To anyone suffering RSI, get into physical therapy. They'll teach you valuable stretches and exercises that will be useful for the rest of your life.

Probably the single most important thing is this: try to deal with injury before it becomes chronic. If your wrists seem sore or you get tingling sensations, seek help before you develop an injury that's going to take months or years to heal!

> Probably the single most important thing is this: try to deal with injury before it becomes chronic. If your wrists seem sore or you get tingling sensations, seek help before you develop an injury that's going to take months or years to heal!

The problem I have with this is that I don't feel much difference between regular fatigue and pre-chronic-injury kinds of damage. Typically by the time I can even identify the discomfort as non-transient, I'm already in for weeks/months/years of recovery.

I'm going off the top of my head and only from personal experience here, but for me the difference is primarily about joint vs muscle pain. Joint pain is almost always bad.
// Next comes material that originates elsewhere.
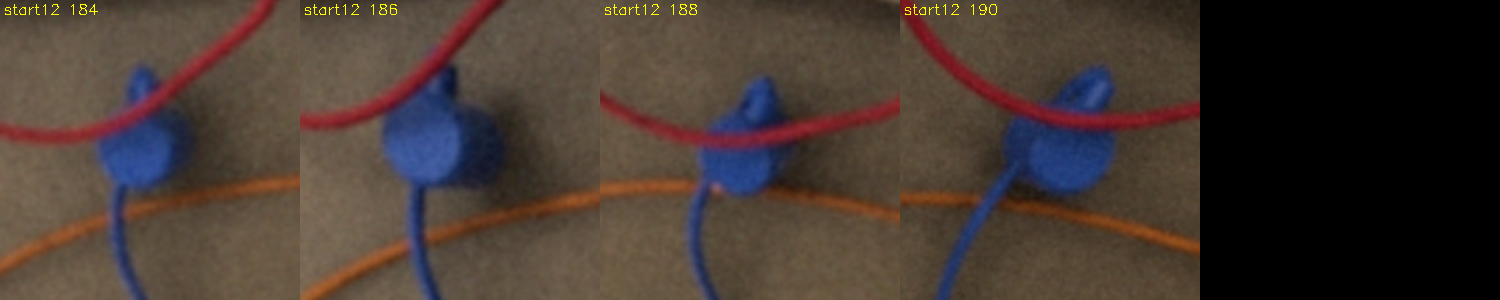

If you just did a ten mile hike and you don't normally do that, a couple of days of knee pain is normal. If you're mousing for your usual work day and your wrists hurt, it's a problem.

I have managed to cause instant tendinitis where it basically felt like intense muscle pain, but that was a rare shock-load situation.

Most fatigue is just a drained feeling, followed by some muscle soreness for one to three days. Soreness in tendons and joints is almost always a problem, in my experience. If it doesn't clear up in about three days of relative rest, you're heading into chronic injury territory.

> Most fatigue is just a drained feeling, followed by some muscle soreness for one to three days. Soreness in tendons and joints is almost always a problem, in my experience. If it doesn't clear up in about three days of relative rest, you're heading into chronic injury territory.

In my experience, if it doesn't clear up in three days, I'm already there (and usually also have no fucking idea what I did to cause the injury).

The more I look into this, the more I suspect that in my case it's a sensory deficit, i.e. I literally can't feel the initial pre-injury discomfort that trains most people not to move/position their bodies in ways that acutely damage joints or connective tissues.